If you’re interested here is our take on the matter (from April, 2007).
Respectfully,
Rodney North
Rodney(at)equalexchangec(dot)coop
PS - Cadbury did not buy Hershey's after all. Rather they bought the British organic brand Green & Black. Similarly Hershey's went on to buy the small, but rapidly growing Dagoba and Scharffenberger chocolate companies.
Rodney - Thanks for your comments. With your permission I will use some your thoughtful and useful comments with attribution in composing a blog on this topic for Huffington Post early in 2008. John
John:
Thanks for your posting on efforts to develop credible "verification" for cocoa farming certification. I've been working with the chocolate and cocoa industry on this issue for some time, and am glad to see interest in the latest news.
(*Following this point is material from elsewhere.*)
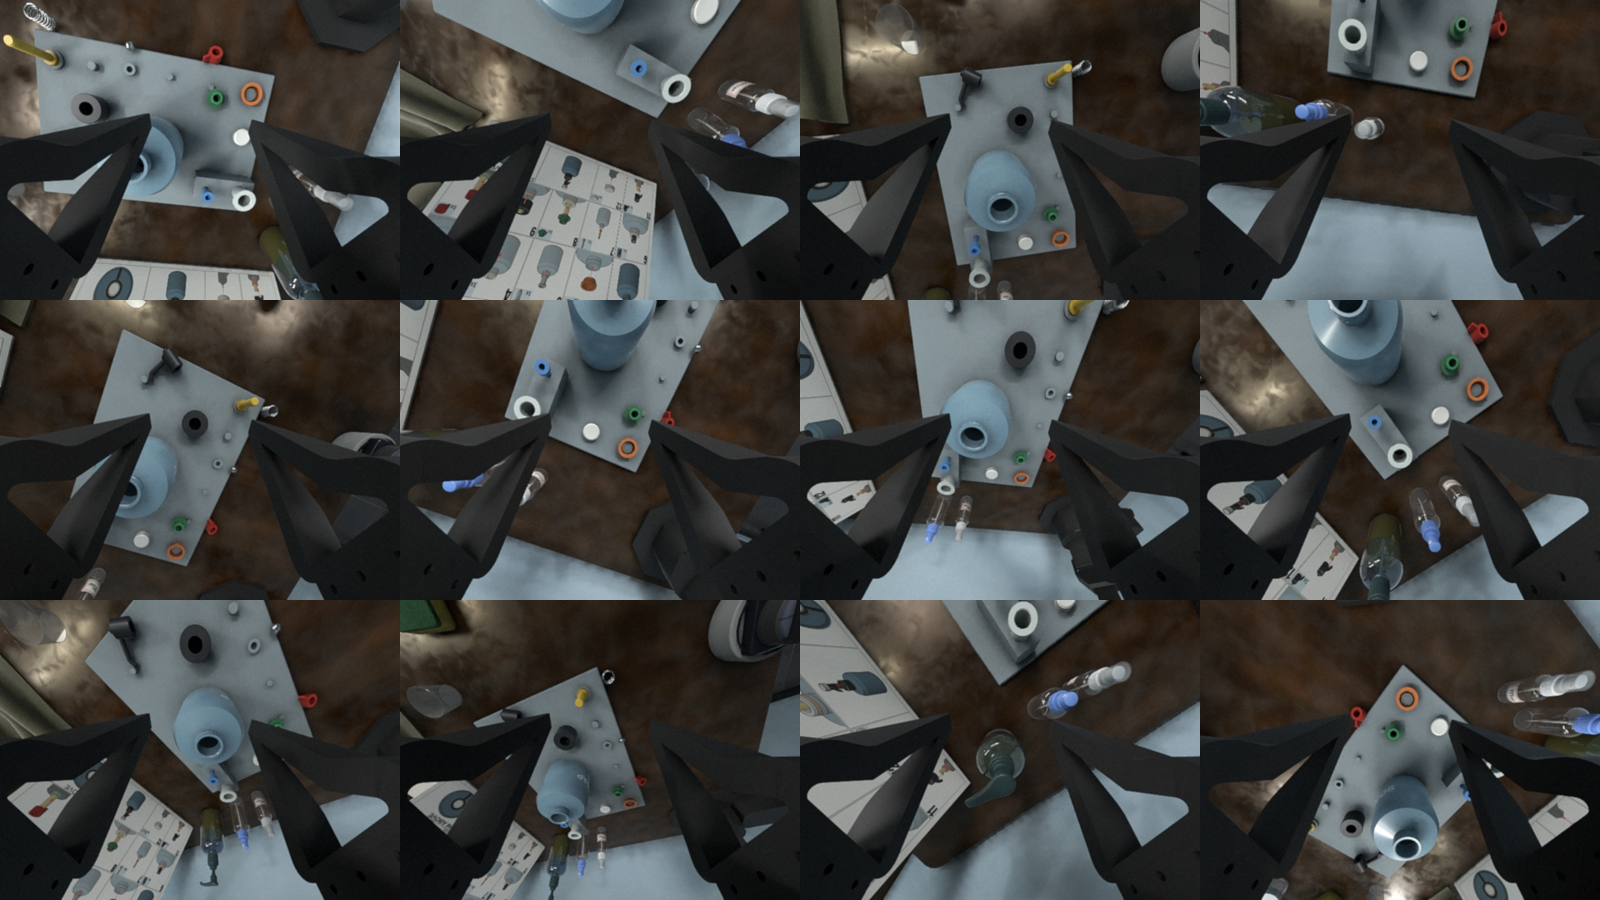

Mil Niepold, a senior policy analyst with labor rights NGO Verité, has just posted a "guest blog" on the World Cocoa Foundation web site, taking a closer look at the work Verité is doing to drive the verification work. Mil's posting can be found here: http://blog.worldcocoafoundation.org/
Of course, there are different points of view on the issues involved, the best approach and what's happened to date.
For our part, we are encouraged by several developments:
-- The governments of Ghana and the Ivory Coast are leading the implementation of a certification program for cocoa farming labor practices that will not just identify problems...but will drive change.
-- Both countries have publicly released their first certification reports: both reports provide a detailed, unflinching look at what's happening on cocoa farms. That is a considerable change from where things were, back in 2001.
-- Resources and programs are being aligned with the issues raised in these reports -- like children's exposure to unsafe farming tasks and access to education.
-- Ongoing programs are raising farm family incomes (by 20-55%) for thousands of West African cocoa farming families; improving access to education and addressing community health issues like HIV/AIDS and malaria. And these programs are expanding.
Much work remains to be done. There is no easy fix: success requires a sustained commitment. But we are seeing signs of progress.
Susan Smith
National Confectioners Association
There is a great Fortune magazine article (International Edition) that paints a much different picture than the one offered by Susan.
Similarly, Humphrey Hawkesly of BBC TV also traveled to the Ivory Coast to do a 1/2 hour special on this topic in 2007. His assessement (that very little was being done) matches that of the Fortune article.